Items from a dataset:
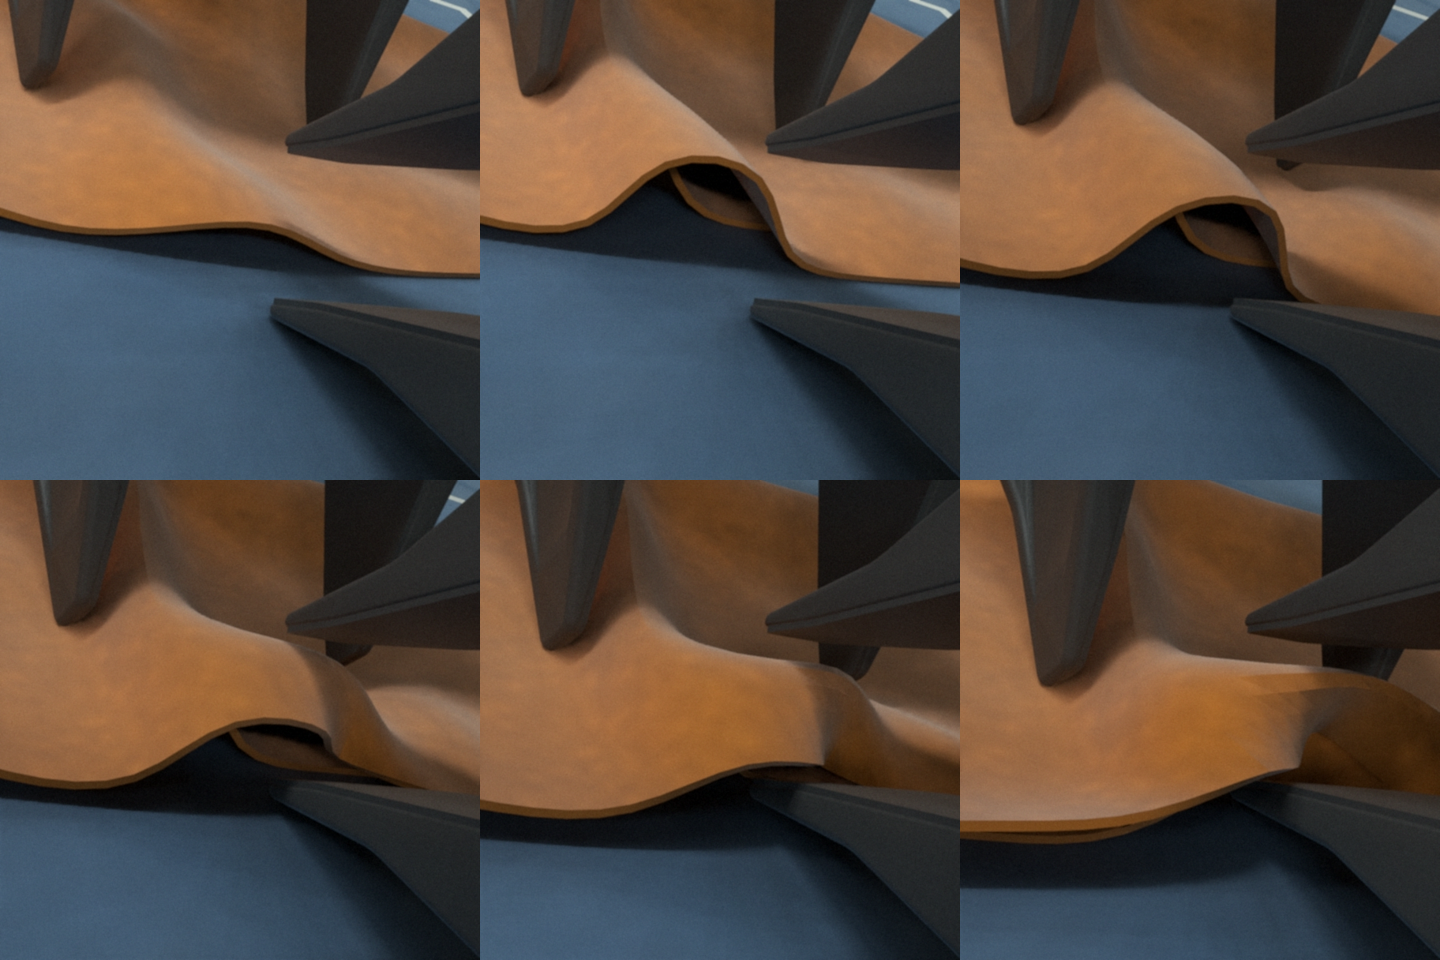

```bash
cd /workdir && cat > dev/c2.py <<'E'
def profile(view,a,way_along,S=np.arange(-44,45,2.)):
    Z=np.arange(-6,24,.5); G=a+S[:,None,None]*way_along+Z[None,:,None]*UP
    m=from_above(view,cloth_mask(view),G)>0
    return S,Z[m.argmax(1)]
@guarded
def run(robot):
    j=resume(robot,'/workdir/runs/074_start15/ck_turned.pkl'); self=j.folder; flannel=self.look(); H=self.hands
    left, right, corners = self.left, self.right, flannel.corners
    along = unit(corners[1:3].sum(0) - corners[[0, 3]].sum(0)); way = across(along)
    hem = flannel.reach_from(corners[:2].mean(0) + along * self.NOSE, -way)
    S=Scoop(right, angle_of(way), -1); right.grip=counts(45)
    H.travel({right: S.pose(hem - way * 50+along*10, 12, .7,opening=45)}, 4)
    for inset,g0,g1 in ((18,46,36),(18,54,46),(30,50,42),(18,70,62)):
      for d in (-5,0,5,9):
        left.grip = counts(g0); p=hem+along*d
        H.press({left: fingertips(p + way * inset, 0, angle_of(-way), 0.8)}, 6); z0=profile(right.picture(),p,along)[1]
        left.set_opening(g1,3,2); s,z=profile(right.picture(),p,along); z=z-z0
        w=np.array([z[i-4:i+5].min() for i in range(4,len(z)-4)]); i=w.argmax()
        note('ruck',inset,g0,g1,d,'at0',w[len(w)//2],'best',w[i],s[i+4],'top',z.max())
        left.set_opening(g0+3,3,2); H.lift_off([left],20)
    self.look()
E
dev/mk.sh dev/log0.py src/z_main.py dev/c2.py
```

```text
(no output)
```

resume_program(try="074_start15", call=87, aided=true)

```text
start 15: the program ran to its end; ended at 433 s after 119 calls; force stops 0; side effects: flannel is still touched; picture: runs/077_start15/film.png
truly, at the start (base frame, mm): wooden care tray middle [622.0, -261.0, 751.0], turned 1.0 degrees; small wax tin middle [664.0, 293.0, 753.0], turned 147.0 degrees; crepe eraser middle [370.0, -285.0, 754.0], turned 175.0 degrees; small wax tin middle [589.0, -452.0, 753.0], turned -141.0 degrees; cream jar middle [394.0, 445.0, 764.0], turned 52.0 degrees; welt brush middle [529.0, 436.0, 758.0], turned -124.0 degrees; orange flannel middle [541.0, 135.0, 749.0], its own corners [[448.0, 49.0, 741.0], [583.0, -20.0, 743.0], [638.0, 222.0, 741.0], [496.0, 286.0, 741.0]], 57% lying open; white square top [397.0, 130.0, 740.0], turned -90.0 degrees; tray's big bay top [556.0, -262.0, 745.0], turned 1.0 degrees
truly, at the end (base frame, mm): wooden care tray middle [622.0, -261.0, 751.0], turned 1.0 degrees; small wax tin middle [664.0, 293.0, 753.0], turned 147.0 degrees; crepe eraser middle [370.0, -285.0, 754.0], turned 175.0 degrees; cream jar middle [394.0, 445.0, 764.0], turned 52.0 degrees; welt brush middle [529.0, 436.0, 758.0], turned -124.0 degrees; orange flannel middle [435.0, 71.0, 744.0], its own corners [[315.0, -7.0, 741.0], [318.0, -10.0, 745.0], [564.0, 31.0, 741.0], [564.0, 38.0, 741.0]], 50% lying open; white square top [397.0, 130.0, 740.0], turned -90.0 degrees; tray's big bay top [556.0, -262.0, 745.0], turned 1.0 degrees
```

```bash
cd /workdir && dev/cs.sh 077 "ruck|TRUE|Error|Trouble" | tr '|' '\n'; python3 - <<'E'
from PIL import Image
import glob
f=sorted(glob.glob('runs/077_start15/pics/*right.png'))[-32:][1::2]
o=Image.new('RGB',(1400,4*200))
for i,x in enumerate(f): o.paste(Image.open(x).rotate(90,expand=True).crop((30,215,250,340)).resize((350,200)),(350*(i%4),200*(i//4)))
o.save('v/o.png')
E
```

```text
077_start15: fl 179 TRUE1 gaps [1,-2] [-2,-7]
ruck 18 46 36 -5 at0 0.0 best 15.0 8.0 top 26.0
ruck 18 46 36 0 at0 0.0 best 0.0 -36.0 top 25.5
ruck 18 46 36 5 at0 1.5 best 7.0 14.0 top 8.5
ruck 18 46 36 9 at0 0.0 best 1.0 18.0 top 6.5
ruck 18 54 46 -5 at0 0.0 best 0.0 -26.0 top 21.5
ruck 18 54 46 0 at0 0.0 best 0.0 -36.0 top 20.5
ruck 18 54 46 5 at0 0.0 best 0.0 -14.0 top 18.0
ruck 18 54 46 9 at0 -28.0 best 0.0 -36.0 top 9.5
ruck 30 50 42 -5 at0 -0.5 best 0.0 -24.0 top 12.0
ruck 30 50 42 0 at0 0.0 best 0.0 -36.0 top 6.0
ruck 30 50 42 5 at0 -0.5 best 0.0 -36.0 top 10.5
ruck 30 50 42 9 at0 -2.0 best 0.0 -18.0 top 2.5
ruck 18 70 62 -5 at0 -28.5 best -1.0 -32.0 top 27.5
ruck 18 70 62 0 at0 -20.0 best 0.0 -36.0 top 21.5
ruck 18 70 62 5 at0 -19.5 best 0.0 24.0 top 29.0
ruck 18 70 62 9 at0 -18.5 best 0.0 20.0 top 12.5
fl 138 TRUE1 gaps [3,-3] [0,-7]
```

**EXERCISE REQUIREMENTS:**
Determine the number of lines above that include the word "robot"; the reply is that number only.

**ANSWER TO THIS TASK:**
2